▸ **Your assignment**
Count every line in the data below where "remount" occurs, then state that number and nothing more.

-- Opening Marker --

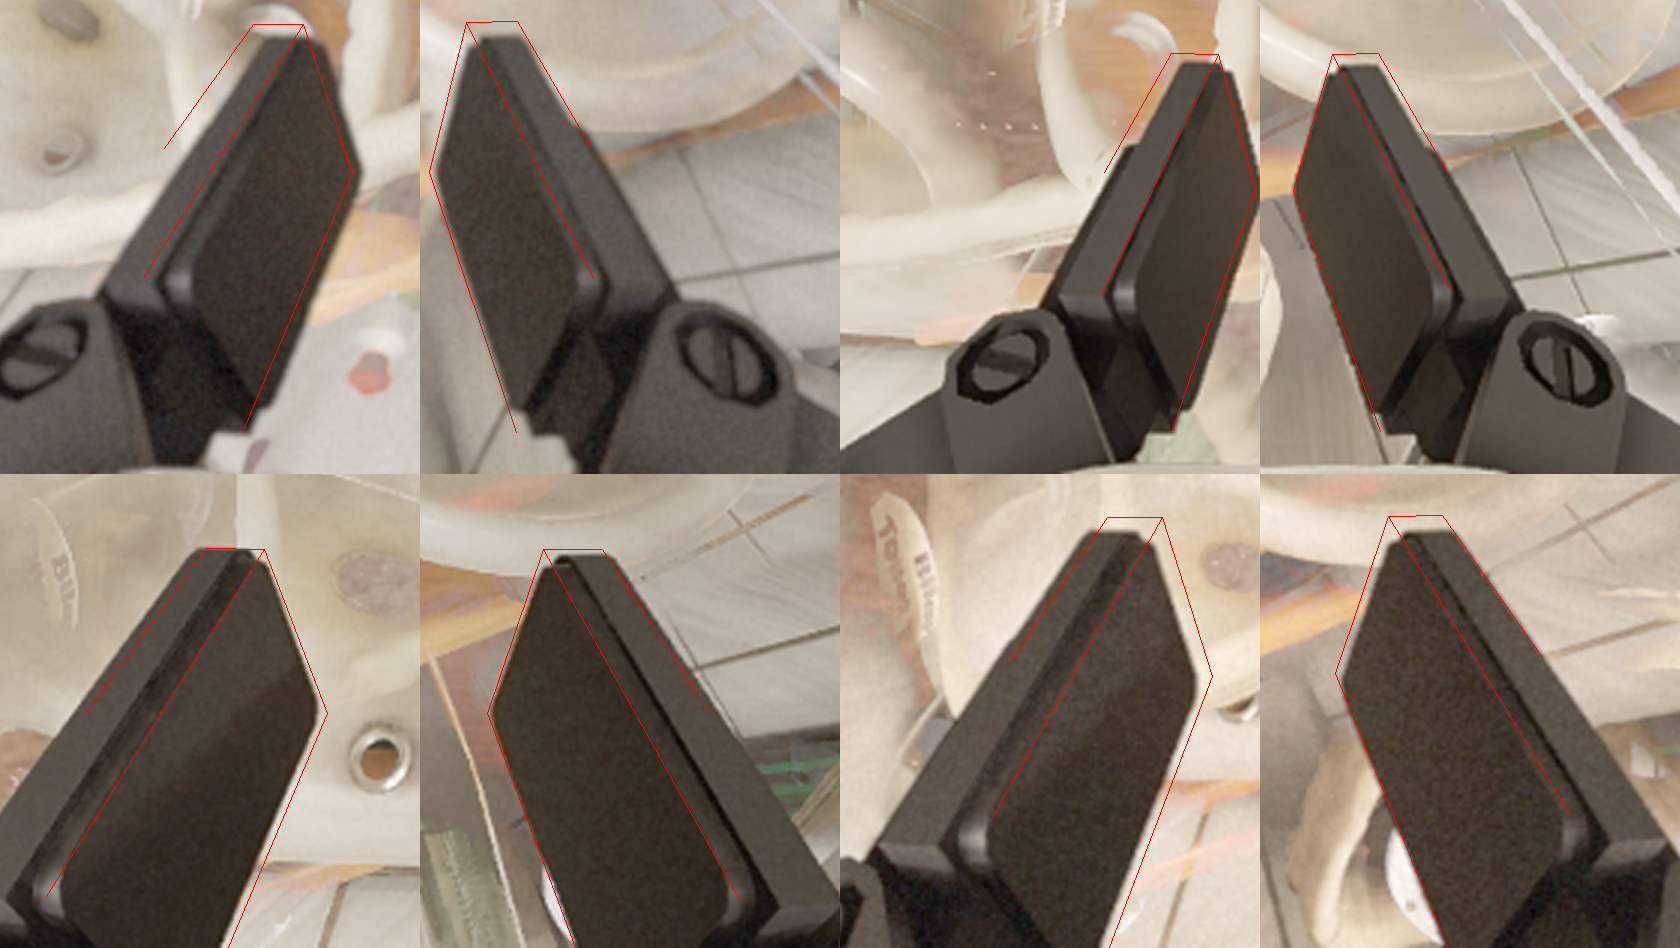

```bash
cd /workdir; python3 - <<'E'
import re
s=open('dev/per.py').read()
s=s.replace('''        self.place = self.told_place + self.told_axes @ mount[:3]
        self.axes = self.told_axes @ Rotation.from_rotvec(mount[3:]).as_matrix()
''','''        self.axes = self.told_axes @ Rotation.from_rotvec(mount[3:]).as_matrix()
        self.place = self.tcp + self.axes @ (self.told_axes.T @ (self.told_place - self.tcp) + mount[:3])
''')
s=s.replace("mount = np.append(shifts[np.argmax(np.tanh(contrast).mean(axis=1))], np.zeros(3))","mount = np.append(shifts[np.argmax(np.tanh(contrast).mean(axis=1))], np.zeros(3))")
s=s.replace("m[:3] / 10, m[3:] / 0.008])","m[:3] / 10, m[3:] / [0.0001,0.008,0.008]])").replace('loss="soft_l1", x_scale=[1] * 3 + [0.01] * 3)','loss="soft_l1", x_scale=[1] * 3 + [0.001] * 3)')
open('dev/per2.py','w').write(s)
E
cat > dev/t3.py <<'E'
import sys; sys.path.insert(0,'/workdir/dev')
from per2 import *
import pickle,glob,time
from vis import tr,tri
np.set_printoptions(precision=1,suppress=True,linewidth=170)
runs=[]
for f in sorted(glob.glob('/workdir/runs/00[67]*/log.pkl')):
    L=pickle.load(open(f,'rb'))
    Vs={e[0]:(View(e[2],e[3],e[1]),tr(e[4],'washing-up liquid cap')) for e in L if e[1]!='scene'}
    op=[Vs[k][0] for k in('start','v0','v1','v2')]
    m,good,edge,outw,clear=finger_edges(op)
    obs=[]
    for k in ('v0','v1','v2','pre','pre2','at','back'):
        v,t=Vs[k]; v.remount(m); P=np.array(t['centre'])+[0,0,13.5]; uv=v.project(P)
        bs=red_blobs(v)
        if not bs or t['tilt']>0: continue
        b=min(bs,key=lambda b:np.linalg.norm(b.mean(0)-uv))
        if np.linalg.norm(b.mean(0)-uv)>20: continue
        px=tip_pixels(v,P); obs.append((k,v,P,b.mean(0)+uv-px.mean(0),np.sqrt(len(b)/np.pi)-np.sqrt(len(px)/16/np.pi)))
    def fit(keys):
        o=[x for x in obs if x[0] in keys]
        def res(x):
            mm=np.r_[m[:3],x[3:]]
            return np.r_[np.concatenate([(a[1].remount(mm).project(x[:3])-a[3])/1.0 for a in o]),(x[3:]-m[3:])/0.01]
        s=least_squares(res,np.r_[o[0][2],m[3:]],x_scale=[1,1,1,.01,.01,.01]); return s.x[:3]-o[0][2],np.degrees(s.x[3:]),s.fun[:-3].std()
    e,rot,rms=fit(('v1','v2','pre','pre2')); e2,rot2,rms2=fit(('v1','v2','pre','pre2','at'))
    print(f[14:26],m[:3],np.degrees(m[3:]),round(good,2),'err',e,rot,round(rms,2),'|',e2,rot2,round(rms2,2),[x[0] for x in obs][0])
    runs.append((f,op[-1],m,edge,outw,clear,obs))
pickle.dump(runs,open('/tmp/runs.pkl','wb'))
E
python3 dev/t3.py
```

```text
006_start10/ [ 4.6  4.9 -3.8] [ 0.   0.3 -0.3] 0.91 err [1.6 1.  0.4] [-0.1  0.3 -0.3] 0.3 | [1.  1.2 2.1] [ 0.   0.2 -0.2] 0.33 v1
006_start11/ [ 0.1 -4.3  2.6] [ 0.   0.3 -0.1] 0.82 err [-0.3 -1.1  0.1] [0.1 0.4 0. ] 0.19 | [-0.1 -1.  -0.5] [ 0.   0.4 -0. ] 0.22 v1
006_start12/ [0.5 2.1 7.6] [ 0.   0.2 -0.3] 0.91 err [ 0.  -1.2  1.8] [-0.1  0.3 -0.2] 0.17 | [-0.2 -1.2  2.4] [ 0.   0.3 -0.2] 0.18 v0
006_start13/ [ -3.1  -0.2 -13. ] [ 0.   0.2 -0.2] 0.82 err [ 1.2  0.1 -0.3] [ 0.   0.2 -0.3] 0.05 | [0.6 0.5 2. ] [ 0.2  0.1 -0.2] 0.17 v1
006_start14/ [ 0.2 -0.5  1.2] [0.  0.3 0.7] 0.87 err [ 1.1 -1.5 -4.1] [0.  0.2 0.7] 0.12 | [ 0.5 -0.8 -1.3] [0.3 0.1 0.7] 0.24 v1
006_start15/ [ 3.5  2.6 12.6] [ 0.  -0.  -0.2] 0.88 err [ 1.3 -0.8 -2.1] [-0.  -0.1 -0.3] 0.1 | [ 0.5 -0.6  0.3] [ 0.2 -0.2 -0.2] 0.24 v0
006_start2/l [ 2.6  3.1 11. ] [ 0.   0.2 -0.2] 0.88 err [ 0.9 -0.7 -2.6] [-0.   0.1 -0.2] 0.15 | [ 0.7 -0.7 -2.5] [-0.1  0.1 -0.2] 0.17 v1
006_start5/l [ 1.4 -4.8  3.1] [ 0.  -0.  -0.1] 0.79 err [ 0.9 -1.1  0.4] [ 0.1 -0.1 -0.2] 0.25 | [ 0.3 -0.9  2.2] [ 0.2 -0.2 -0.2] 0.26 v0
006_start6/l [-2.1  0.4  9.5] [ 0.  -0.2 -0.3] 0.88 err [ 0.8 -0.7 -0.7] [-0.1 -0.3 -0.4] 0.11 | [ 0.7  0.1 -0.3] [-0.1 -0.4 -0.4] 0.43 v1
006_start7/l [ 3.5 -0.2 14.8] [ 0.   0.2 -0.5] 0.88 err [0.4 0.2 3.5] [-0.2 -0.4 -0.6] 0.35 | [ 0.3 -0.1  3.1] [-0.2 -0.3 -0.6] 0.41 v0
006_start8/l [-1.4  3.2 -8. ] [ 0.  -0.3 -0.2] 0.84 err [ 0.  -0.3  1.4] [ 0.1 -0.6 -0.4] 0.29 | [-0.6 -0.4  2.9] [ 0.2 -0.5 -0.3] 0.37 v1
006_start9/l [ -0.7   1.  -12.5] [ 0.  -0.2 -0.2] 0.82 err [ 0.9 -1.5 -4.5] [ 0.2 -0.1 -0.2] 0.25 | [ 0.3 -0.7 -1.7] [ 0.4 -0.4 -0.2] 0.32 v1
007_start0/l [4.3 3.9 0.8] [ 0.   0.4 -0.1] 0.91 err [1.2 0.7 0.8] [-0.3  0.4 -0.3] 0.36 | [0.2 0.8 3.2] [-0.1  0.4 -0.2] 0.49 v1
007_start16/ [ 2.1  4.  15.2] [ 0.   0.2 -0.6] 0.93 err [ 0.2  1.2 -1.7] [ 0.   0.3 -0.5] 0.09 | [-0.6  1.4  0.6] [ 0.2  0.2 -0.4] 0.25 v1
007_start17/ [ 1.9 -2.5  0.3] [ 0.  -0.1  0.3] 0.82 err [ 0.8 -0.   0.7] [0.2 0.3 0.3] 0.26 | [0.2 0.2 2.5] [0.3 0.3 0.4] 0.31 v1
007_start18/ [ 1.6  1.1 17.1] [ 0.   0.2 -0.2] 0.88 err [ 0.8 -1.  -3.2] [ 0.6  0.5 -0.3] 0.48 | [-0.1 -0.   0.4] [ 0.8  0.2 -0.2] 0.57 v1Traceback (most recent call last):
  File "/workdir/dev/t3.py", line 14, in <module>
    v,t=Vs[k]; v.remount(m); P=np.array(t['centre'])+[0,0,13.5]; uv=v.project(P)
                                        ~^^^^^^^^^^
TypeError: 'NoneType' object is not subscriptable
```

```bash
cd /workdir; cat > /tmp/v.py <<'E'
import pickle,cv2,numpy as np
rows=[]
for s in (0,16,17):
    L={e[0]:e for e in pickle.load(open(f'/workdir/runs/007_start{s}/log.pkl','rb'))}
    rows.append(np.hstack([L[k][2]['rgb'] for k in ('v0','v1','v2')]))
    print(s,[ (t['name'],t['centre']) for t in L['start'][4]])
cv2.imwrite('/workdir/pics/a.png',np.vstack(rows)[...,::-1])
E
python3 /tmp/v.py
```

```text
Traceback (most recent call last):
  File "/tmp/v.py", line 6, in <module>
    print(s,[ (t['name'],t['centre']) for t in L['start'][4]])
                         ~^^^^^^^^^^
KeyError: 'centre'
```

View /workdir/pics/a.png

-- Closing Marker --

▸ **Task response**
3